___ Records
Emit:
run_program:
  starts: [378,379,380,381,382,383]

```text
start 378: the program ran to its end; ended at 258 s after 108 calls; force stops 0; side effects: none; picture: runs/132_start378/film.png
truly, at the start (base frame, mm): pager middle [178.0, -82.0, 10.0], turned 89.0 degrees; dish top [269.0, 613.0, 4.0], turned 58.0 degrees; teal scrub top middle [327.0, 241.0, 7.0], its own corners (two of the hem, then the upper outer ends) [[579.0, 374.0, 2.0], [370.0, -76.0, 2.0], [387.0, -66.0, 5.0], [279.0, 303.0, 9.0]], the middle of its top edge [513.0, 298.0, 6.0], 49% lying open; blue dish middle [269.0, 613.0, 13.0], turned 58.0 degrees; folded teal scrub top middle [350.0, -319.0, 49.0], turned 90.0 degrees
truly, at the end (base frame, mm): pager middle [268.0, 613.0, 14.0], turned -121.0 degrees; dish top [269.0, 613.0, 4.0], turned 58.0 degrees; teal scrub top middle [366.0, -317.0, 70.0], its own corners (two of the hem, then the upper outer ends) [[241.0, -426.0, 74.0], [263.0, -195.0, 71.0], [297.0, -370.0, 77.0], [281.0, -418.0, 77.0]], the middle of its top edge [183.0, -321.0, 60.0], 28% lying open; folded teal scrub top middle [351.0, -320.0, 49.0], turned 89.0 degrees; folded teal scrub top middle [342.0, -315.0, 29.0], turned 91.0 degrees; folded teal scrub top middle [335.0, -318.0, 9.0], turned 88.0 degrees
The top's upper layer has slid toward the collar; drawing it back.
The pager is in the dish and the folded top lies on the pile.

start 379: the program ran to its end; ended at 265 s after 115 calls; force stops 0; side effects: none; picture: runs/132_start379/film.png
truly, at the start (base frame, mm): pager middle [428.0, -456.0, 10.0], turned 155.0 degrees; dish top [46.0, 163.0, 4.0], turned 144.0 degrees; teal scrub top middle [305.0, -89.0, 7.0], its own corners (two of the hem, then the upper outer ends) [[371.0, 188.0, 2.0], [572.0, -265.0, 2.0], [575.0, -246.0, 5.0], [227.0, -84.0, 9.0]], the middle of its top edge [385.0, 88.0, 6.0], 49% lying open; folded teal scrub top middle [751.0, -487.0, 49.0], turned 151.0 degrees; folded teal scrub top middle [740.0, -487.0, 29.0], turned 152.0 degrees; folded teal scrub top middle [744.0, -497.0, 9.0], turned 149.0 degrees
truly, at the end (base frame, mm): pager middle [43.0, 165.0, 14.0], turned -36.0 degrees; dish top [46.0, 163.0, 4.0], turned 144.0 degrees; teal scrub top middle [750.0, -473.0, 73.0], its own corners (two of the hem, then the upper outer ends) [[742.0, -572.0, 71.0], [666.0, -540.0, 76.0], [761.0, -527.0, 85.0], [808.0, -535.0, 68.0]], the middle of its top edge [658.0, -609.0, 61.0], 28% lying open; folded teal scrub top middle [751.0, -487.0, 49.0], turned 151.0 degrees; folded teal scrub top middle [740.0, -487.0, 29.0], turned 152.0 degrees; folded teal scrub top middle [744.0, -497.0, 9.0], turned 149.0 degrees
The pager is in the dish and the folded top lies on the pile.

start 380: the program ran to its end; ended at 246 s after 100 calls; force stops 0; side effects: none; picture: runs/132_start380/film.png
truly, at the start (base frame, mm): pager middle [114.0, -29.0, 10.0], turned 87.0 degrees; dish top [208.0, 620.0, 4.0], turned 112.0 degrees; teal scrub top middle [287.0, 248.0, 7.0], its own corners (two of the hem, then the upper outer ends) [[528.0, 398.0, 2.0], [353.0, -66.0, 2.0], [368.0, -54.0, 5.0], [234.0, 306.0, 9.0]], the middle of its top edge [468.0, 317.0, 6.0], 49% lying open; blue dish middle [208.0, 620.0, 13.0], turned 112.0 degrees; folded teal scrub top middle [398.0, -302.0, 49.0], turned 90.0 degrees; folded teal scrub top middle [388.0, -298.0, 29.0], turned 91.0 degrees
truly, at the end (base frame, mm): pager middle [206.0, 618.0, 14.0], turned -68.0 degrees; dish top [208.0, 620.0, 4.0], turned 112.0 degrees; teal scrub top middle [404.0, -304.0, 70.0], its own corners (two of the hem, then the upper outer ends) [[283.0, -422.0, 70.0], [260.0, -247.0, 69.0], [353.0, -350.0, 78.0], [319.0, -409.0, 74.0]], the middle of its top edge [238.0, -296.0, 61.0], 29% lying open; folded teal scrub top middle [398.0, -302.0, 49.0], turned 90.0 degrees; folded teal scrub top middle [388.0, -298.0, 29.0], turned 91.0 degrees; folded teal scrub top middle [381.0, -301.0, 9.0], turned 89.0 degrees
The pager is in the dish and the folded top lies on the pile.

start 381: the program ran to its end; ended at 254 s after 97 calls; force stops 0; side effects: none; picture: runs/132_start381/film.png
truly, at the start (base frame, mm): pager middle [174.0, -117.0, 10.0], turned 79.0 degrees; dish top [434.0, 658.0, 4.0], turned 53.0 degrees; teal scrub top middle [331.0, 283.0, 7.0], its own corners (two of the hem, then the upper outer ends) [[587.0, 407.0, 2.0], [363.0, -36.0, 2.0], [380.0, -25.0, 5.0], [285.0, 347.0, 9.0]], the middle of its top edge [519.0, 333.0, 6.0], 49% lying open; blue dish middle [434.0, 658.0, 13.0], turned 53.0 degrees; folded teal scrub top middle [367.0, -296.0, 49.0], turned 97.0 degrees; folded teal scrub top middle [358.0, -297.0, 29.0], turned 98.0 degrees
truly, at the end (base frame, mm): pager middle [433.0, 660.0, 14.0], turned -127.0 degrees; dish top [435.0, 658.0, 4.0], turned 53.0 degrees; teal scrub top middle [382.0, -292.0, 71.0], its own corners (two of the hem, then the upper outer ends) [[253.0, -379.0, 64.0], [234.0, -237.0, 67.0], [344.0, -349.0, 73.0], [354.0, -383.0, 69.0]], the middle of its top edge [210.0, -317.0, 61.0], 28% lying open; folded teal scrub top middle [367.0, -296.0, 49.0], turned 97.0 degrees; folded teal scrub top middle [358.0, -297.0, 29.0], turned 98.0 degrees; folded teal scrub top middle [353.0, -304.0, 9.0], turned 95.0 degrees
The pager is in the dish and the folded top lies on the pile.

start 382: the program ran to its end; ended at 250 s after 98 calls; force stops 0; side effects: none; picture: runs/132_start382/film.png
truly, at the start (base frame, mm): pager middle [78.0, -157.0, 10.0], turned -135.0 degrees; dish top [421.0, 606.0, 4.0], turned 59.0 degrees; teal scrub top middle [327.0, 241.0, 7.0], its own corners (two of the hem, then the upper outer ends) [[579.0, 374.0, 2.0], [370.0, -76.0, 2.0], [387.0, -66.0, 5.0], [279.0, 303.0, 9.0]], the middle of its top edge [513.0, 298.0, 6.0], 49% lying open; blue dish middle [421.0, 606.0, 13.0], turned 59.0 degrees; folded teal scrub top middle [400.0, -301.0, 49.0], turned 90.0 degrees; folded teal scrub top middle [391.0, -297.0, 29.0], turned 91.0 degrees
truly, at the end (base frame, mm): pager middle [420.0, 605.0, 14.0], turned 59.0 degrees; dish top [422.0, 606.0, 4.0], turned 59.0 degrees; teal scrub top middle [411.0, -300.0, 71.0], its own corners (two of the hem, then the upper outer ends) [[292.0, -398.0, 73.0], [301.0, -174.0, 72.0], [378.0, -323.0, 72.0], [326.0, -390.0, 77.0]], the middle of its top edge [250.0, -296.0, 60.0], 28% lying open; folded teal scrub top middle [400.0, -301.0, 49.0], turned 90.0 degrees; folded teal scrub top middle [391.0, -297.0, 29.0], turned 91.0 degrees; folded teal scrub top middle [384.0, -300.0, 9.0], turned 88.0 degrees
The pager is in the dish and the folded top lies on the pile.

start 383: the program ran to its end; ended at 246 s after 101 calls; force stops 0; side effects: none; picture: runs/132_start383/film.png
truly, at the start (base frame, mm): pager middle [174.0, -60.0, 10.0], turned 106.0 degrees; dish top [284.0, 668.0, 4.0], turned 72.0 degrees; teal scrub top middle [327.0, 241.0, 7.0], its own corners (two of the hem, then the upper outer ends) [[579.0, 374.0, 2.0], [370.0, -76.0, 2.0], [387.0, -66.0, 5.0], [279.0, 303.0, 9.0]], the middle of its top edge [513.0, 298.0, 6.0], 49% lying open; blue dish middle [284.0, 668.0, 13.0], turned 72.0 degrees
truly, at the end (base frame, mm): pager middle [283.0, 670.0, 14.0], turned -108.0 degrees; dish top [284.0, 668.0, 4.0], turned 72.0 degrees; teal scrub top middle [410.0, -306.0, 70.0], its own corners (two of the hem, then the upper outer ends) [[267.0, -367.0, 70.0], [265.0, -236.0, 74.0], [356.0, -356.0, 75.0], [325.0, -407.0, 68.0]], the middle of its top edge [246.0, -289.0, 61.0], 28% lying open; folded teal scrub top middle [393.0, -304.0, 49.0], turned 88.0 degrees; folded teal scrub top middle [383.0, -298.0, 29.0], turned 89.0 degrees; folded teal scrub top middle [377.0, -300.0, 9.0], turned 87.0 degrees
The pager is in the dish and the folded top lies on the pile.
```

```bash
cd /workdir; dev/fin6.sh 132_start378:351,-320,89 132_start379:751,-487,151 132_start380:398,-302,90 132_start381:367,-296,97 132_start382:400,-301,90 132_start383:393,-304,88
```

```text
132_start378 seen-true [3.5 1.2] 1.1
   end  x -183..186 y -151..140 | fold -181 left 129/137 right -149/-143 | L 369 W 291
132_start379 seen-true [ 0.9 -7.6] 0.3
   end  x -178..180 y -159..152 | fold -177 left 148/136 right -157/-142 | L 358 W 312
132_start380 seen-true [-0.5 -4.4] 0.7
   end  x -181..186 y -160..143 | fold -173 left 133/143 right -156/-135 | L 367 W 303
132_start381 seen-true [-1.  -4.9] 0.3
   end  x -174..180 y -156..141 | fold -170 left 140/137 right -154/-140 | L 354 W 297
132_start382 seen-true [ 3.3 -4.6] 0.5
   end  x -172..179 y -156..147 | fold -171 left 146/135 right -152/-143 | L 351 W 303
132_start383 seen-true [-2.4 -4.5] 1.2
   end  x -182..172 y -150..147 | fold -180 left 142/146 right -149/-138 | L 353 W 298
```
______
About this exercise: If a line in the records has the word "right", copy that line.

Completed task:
   end  x -183..186 y -151..140 | fold -181 left 129/137 right -149/-143 | L 369 W 291
   end  x -178..180 y -159..152 | fold -177 left 148/136 right -157/-142 | L 358 W 312
   end  x -181..186 y -160..143 | fold -173 left 133/143 right -156/-135 | L 367 W 303
   end  x -174..180 y -156..141 | fold -170 left 140/137 right -154/-140 | L 354 W 297
   end  x -172..179 y -156..147 | fold -171 left 146/135 right -152/-143 | L 351 W 303
   end  x -182..172 y -150..147 | fold -180 left 142/146 right -149/-138 | L 353 W 298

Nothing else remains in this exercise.